What could Johann Sebastian Bach, Wolfgang Amadeus Mozart, Franz Schubert, Gustav Mahler and Auguste Descarries possibly have in common? All these composers had at least one unfinished opus, which in some cases was completed by others. This is still a trend today. Russian-born Canadian composer Aleksey Shegolev was recently asked by the Auguste Descarries Musical Association(ADMAD) to complete the Quartet for violin, viola, cello and piano written by the Québec composer, who died in 1958. This project was the subject of a lecture by Shegolev last May. The Quartet will be premiered on October 30 at Montréal Museum of Fine Arts’ Bourgie Hall.

Auguste Descarries, a composer worth discovering

Although still relatively unknown, Québec pianist and composer Auguste Descarries cannot be left out of Québec’s musical history. With this in mind, the ADMAD, founded in 2012, took on the mission “to promote the recognition and dissemination of the works of Auguste Descarries”. 1 Their mission is broken down into eight objectives, including “To inventory, locate and gather all the musical works of Auguste Descarries, whether religious or secular music, works for solo, vocal or instrumental ensembles, or works for organ, piano or full orchestra, in order to make a complete critical catalog,”  and to “Promote the dissemination of Auguste Descarries’ musical works.”2 It is within this framework that the Quartet completion project was initiated.

According to Shegolev, who earned a doctorate in composition at Université de Montréal in 2014, Descarries and his compositions are of particular interest for both music lovers and musicians. “This is our heritage,” he says. “You have to play it and love it because it represents our heritage, our culture [...] The French have Debussy, Ravel and Fauré; Russians have The Five and Tchaikovsky; Italians have all those opera masters.
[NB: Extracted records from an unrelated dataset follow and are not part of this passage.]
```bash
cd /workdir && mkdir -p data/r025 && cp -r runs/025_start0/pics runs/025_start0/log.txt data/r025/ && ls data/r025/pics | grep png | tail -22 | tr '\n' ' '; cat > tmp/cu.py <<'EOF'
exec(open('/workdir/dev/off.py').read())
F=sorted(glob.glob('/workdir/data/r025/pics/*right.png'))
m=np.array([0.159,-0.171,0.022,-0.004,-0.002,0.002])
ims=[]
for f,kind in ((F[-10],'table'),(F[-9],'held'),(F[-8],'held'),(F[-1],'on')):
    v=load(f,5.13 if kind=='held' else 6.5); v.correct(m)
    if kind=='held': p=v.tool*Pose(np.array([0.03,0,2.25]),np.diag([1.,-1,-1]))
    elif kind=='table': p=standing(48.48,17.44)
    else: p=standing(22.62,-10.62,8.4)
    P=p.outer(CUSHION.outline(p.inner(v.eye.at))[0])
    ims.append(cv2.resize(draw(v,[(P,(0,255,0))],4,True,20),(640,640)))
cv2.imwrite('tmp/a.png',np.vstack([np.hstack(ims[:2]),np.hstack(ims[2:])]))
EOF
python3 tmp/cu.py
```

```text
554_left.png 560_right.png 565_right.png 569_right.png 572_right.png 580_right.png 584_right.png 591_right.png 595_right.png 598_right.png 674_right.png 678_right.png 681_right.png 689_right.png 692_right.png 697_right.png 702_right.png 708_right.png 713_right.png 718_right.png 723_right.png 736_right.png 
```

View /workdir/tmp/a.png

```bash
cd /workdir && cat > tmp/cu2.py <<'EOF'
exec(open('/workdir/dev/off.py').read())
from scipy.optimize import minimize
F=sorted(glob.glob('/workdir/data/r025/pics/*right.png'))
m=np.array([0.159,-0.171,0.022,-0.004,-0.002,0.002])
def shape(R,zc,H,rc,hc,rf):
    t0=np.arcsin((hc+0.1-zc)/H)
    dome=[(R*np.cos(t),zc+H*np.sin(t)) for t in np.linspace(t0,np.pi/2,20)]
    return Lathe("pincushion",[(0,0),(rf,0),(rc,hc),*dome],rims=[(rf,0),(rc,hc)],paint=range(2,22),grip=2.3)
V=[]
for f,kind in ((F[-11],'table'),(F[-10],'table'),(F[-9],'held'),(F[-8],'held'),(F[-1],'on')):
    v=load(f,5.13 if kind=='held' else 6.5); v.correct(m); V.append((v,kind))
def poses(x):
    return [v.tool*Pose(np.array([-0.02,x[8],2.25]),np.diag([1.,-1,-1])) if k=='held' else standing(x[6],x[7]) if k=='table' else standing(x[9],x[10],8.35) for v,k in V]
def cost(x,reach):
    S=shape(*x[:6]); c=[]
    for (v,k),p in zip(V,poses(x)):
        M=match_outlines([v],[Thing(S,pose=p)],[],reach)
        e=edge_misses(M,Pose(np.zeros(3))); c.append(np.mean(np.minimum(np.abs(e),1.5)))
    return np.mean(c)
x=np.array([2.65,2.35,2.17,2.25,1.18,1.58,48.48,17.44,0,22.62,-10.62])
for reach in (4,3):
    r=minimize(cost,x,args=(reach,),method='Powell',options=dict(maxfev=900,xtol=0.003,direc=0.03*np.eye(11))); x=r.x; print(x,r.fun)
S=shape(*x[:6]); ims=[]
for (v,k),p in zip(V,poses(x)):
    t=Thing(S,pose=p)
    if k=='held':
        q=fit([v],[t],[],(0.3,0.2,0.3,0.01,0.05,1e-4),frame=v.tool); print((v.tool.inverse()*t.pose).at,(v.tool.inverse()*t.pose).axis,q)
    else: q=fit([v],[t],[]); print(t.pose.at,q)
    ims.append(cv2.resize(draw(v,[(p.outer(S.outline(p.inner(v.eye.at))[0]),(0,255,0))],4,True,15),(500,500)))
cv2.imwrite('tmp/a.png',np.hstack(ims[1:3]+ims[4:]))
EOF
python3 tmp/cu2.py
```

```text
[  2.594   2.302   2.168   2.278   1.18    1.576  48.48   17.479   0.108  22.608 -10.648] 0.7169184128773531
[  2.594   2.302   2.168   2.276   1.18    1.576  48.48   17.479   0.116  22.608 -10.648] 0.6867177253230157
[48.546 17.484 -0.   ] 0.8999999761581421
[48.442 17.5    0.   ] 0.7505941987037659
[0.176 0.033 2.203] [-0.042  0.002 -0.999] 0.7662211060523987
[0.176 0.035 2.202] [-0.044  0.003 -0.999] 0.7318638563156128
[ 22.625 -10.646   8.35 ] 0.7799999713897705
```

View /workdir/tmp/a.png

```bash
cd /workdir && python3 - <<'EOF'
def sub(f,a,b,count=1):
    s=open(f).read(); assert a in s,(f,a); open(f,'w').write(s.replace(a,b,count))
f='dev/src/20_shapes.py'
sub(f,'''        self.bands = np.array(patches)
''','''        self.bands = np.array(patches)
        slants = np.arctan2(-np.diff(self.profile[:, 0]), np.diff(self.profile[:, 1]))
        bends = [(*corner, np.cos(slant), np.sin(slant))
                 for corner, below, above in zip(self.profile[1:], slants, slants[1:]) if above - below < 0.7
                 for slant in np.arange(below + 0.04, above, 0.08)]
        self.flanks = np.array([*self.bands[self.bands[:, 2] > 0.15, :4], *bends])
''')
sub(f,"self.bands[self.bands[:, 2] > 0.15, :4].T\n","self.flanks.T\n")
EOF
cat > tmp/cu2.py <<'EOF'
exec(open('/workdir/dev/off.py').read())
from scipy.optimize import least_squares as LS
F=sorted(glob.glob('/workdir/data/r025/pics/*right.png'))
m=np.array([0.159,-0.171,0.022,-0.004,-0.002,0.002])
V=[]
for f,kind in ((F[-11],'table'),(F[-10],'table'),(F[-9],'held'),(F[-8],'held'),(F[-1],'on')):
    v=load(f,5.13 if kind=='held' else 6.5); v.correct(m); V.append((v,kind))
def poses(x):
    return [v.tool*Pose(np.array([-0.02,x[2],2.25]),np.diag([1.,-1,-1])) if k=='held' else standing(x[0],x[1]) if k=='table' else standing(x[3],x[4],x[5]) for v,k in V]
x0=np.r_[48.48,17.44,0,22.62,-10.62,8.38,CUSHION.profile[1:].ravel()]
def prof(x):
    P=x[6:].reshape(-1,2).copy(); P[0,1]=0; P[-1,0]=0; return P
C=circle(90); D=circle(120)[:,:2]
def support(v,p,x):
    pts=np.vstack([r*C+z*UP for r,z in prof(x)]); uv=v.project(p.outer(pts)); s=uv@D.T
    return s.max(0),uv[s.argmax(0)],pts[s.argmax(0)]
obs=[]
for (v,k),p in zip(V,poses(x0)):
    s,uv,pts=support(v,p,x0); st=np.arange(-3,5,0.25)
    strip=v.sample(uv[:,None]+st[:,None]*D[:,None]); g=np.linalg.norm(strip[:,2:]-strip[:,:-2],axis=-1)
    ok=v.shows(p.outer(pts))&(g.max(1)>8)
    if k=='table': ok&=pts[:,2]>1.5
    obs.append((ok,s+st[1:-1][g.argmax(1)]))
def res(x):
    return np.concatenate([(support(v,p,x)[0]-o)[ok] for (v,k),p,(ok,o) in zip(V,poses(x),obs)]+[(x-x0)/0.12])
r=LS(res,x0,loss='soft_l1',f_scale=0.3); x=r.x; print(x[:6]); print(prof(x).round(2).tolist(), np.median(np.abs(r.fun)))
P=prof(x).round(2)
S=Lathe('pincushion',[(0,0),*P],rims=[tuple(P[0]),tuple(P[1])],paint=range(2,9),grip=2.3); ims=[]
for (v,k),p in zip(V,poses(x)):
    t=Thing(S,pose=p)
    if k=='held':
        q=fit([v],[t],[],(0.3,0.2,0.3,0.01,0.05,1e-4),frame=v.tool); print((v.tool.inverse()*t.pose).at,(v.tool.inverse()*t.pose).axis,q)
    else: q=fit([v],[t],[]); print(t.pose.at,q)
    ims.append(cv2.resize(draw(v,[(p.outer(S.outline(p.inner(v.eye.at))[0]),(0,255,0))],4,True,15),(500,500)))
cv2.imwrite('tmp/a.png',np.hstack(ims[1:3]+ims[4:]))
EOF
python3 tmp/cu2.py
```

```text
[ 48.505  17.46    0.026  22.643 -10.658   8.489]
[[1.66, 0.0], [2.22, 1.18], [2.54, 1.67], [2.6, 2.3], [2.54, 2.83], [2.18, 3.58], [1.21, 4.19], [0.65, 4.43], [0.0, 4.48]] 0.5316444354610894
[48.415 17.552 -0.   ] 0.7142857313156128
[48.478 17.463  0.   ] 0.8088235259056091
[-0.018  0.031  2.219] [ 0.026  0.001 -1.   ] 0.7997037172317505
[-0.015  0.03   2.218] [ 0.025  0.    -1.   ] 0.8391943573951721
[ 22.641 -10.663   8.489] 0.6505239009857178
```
And here, we have Rodolphe and André Mathieu, Claude Champagne, Alexis Contant and now, Auguste Descarries.”

Descarries’ compositional style is labeled neo-romantic (as are those of Rimsky-Korsakov, Rachmaninov and Medtner, to name a few), and is partly the result of having studied in Paris with Russian composers Léon Conus and Georges Catoire. So his training was not unlike what he would have received at the Moscow or St. Petersburg Conservatories. Shegolev says that Descarries’ music is aimed towards a wide audience. His works are quite accessible, despite a rather complex writing style. So they can appeal to musically trained ears as well as untrained ones.

A real challenge

The Quartet for violin, viola, cello and piano was written in 1934, in one movement of complex form. The work uses many themes throughout a texture that is sometimes contrapuntal, sometimes an accompanied melody, which eventually lead to a cadence that leaves the opus incomplete. Shegolev outlines his approach to completing the work in four steps:

1. Understanding and classifying all the thematic material used by Descarries in the work
2. Studying the composer’s writing style and harmonic language in order to imitate it later on
3. Balancing the piece so that the new section is neither too short nor too long in relation to the rest
4. Finding an interesting conclusion.

In describing the different phases of his work, Shegolev highlights one particular difficulty: “I had to imitate Descarries, who himself imitated Russian post-Romantic composers such as Scriabin, Rachmaninov and Medtner; this can be a rather delicate matter.” On the question of form balance, his choices were guided above all by his experience and knowledge. About the ending, he adds: “The longer the piece, the more satisfactory the end should be [...] You have to give the listener a good reason to applaud.”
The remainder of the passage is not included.